Machine Figures Out Rubik's Cube Without Human Assistance (technologyreview.com) 86

An anonymous reader quotes a report from MIT Technology Review: [Stephen McAleer and colleagues from the University of California, Irvine] have pioneered a new kind of deep-learning technique, called "autodidactic iteration," that can teach itself to solve a Rubik's Cube with no human assistance. The trick that McAleer and co have mastered is to find a way for the machine to create its own system of rewards. Here's how it works. Given an unsolved cube, the machine must decide whether a specific move is an improvement on the existing configuration. To do this, it must be able to evaluate the move. Autodidactic iteration does this by starting with the finished cube and working backwards to find a configuration that is similar to the proposed move. This process is not perfect, but deep learning helps the system figure out which moves are generally better than others. Having been trained, the network then uses a standard search tree to hunt for suggested moves for each configuration.
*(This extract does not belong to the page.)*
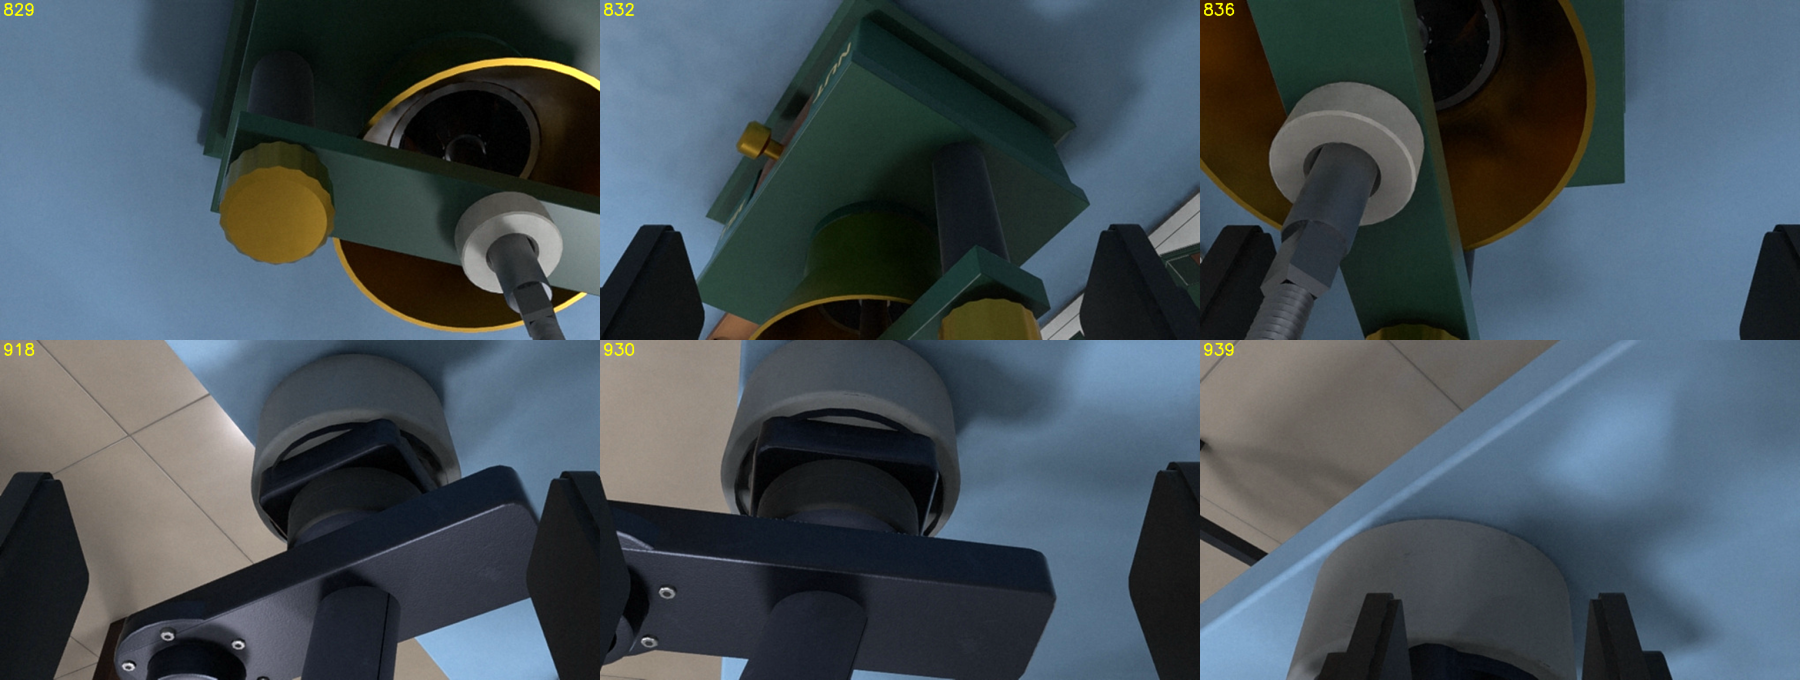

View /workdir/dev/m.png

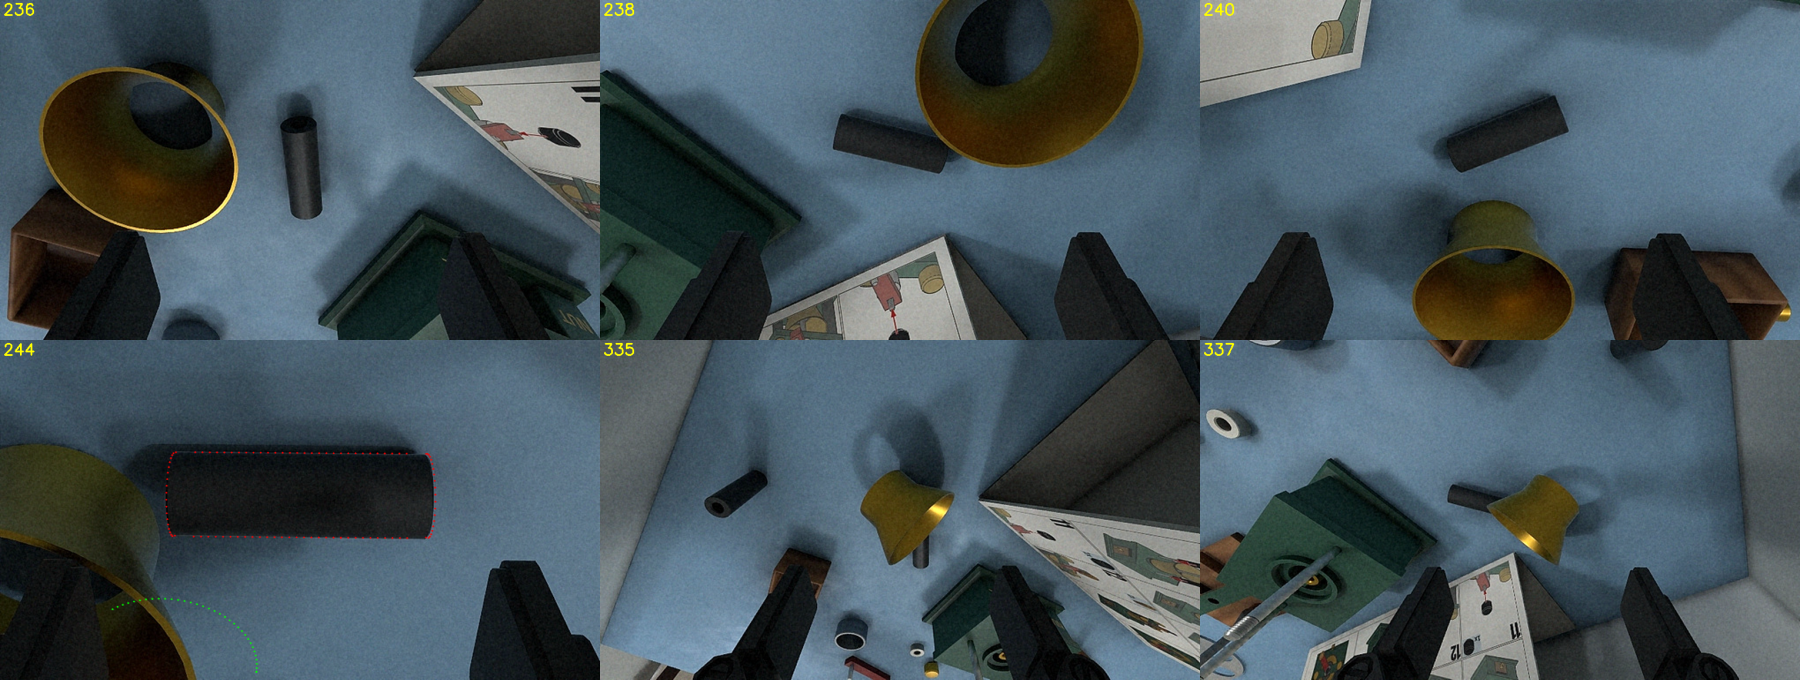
The result is an algorithm that performs remarkably well. "Our algorithm is able to solve 100% of randomly scrambled cubes while achieving a median solve length of 30 moves -- less than or equal to solvers that employ human domain knowledge," say McAleer and co. That's interesting because it has implications for a variety of other tasks that deep learning has struggled with, including puzzles like Sokoban, games like Montezuma's Revenge, and problems like prime number factorization.
The paper on the algorithm -- called DeepCube -- is available on Arxiv.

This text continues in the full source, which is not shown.